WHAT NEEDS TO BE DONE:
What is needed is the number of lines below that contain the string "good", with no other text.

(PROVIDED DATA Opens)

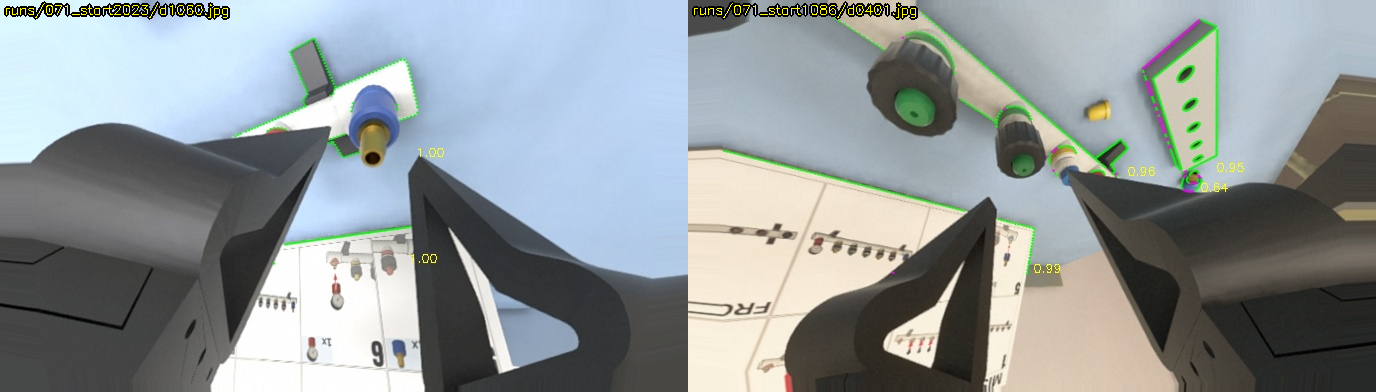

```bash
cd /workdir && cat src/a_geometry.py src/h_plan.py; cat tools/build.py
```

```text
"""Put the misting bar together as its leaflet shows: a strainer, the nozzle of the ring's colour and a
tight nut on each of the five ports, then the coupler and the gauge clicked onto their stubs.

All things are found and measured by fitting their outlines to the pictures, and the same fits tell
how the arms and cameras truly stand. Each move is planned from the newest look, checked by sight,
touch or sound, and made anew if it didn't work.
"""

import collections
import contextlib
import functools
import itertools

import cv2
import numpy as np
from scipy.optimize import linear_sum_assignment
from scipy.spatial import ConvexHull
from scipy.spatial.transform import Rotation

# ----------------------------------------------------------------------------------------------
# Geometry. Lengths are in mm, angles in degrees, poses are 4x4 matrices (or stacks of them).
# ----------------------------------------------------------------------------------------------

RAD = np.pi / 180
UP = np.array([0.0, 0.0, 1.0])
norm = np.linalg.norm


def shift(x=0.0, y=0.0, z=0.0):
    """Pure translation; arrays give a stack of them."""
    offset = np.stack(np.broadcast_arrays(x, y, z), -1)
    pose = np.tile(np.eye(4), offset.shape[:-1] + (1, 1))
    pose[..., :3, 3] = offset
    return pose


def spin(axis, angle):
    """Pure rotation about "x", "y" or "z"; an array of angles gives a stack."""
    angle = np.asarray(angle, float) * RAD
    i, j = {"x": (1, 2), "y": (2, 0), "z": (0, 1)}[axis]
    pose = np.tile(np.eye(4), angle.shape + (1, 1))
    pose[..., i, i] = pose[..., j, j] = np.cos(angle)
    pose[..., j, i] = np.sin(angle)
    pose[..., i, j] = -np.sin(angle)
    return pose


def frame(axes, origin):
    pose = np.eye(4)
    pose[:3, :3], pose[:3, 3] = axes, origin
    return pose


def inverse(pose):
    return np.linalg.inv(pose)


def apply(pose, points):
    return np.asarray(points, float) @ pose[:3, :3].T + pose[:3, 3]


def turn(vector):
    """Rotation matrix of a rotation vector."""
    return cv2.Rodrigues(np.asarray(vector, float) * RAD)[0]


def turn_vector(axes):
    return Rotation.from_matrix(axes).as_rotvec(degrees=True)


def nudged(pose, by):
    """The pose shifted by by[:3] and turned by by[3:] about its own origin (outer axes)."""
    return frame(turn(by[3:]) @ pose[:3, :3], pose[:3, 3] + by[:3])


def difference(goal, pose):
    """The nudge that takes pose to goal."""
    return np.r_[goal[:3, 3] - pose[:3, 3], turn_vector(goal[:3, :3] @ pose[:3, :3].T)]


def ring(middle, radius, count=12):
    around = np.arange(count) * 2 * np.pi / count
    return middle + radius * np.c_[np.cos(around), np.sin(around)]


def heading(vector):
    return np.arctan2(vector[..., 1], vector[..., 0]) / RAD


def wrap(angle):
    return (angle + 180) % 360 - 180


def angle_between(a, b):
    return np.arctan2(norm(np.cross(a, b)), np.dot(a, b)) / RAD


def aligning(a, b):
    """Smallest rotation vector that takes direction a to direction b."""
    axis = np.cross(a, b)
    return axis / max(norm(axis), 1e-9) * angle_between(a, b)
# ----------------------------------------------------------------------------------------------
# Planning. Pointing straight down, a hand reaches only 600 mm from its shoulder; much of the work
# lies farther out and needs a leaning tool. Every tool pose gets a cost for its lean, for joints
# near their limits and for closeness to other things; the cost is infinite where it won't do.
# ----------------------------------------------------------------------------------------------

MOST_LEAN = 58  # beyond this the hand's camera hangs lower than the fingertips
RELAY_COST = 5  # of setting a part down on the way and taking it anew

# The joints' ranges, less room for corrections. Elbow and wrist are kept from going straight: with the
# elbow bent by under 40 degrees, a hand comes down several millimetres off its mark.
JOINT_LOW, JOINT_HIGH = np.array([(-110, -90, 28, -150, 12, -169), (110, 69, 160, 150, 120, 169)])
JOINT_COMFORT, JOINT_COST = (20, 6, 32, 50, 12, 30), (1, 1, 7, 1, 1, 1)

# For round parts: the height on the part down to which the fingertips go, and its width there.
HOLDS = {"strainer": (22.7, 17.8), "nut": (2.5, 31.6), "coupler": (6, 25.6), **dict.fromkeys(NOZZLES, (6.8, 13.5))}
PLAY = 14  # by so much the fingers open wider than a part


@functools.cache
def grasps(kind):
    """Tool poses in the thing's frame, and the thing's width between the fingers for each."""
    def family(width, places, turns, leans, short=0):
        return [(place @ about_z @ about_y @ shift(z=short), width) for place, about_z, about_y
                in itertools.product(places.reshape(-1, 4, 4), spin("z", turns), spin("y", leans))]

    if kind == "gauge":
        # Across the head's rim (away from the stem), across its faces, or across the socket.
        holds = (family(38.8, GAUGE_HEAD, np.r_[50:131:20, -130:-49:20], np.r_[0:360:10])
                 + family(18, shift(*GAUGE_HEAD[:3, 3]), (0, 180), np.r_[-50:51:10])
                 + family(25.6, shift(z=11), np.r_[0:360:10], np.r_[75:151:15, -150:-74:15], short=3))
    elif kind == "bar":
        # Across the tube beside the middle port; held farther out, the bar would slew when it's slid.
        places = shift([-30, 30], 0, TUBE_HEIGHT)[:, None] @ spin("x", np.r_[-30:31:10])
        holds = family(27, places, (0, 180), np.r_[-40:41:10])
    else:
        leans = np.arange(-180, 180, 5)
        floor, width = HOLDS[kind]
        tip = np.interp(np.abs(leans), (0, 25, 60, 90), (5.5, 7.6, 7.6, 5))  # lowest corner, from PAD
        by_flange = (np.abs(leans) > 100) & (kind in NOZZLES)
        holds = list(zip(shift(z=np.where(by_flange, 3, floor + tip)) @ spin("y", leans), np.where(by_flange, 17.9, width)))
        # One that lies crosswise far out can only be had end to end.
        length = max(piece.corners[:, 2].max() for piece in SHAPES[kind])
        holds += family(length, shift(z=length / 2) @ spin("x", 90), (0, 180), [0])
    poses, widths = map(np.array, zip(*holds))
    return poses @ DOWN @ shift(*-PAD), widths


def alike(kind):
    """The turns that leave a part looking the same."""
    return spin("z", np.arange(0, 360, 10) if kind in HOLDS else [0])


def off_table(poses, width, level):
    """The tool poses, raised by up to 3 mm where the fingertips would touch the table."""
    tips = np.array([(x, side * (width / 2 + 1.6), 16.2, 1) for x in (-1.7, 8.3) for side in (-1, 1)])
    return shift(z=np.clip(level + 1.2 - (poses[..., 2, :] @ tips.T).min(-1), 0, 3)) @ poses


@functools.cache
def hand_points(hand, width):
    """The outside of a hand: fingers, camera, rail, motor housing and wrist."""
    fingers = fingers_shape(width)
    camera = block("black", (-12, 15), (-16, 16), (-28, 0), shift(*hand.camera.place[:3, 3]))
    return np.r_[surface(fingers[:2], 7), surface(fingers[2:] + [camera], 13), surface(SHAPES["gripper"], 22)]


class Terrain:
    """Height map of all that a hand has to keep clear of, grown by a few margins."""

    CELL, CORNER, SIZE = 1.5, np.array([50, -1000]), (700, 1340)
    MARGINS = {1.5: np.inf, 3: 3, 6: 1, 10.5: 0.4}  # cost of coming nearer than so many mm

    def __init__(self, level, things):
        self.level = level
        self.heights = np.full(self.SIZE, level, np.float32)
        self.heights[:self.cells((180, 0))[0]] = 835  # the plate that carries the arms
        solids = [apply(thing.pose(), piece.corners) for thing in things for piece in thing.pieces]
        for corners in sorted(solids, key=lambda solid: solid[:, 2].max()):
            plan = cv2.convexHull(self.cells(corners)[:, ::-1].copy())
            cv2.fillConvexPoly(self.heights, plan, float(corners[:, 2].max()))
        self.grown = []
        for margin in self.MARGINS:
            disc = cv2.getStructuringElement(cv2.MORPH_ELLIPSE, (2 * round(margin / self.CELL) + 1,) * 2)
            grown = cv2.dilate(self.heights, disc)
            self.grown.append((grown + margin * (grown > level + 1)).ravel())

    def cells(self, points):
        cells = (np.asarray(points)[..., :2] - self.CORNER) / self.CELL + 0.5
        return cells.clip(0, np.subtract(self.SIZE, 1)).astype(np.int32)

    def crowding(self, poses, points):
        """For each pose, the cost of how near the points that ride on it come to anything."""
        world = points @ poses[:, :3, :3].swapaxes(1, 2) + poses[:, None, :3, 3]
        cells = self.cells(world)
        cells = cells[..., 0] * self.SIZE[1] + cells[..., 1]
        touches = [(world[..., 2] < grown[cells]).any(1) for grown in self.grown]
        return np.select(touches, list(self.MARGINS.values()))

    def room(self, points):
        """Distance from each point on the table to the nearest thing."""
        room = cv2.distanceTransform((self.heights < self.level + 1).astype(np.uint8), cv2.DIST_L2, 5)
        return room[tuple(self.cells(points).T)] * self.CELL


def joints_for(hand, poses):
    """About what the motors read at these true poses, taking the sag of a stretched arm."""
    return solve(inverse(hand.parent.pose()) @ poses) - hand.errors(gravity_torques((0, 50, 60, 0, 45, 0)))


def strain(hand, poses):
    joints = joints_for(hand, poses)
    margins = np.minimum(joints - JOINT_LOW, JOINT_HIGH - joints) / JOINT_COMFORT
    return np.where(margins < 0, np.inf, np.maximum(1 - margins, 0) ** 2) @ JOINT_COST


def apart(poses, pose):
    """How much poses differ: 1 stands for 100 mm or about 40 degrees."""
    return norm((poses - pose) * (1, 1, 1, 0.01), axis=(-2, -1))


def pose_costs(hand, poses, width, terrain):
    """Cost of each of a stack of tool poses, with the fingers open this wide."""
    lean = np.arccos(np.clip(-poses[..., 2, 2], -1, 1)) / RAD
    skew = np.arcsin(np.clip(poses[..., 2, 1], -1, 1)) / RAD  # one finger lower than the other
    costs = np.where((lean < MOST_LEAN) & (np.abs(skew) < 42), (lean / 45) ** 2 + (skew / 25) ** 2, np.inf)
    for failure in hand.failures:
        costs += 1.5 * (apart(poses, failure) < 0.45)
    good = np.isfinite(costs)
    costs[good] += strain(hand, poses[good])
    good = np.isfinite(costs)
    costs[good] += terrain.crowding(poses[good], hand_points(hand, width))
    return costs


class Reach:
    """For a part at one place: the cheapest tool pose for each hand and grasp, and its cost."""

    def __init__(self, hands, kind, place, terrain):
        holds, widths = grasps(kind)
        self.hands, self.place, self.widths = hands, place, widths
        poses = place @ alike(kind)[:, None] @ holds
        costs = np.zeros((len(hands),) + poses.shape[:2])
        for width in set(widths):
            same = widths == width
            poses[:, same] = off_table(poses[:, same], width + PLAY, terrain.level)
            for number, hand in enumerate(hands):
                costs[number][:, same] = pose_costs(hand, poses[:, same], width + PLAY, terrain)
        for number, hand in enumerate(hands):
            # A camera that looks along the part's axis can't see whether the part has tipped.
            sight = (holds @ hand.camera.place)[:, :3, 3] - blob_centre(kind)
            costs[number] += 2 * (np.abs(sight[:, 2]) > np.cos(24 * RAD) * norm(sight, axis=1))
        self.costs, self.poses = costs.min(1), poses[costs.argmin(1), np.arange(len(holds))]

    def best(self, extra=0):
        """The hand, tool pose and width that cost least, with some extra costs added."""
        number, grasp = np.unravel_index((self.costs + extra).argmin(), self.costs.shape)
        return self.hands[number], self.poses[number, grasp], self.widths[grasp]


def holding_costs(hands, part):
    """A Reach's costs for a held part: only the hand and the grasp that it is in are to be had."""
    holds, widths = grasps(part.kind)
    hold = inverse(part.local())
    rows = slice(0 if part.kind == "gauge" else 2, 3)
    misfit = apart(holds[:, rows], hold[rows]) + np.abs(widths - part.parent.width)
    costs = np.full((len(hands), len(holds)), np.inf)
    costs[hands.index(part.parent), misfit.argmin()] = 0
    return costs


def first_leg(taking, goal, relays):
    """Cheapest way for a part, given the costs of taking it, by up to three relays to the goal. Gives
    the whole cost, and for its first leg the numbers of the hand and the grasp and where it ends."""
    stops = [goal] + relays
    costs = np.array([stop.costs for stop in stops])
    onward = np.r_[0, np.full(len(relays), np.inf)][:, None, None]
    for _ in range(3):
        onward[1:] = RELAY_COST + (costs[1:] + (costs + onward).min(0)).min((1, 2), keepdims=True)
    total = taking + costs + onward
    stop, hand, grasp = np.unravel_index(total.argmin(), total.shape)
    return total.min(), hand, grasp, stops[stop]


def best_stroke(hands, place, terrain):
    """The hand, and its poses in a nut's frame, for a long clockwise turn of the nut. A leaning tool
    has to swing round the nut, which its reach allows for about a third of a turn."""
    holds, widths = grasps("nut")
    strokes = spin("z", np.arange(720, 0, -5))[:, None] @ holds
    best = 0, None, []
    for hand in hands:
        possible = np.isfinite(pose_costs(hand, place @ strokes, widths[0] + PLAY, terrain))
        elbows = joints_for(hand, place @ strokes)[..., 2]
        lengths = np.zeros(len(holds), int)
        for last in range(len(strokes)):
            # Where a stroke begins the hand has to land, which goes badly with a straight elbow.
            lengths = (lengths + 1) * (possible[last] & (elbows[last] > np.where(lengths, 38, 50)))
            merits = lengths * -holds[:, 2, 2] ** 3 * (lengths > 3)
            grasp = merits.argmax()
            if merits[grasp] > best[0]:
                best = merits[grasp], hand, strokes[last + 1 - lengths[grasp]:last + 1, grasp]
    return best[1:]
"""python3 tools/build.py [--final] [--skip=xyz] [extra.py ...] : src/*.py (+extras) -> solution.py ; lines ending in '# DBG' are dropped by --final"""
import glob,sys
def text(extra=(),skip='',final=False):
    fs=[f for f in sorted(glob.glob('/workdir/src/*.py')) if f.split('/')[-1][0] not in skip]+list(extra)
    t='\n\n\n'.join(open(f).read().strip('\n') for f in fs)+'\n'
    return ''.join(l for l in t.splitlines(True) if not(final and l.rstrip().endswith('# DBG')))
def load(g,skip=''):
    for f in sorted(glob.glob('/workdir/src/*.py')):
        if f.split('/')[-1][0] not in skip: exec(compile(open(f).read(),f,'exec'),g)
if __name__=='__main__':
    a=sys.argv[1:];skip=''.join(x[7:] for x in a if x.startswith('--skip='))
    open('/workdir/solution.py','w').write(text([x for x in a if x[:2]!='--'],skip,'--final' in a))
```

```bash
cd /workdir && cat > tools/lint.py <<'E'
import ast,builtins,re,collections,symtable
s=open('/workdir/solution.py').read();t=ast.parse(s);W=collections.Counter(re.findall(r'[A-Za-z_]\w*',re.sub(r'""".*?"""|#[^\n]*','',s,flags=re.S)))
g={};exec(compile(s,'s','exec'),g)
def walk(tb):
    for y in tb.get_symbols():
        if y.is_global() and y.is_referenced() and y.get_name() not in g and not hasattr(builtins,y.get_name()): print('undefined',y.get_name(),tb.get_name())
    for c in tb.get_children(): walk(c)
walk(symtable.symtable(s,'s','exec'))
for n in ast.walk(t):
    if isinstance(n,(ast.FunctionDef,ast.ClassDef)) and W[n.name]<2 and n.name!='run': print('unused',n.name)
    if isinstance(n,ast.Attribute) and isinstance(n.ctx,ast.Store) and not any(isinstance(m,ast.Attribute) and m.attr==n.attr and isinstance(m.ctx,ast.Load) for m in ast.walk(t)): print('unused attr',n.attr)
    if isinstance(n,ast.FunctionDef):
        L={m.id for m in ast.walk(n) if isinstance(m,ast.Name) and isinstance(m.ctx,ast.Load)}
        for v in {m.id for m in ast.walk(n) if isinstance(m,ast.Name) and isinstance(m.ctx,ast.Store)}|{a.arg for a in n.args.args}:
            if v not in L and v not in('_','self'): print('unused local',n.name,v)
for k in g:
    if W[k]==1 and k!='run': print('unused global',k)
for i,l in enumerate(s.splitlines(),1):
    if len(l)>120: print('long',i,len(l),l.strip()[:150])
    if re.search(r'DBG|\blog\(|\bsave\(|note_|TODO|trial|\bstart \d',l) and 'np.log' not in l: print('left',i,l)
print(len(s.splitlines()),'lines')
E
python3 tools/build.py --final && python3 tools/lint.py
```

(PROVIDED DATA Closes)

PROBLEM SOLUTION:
4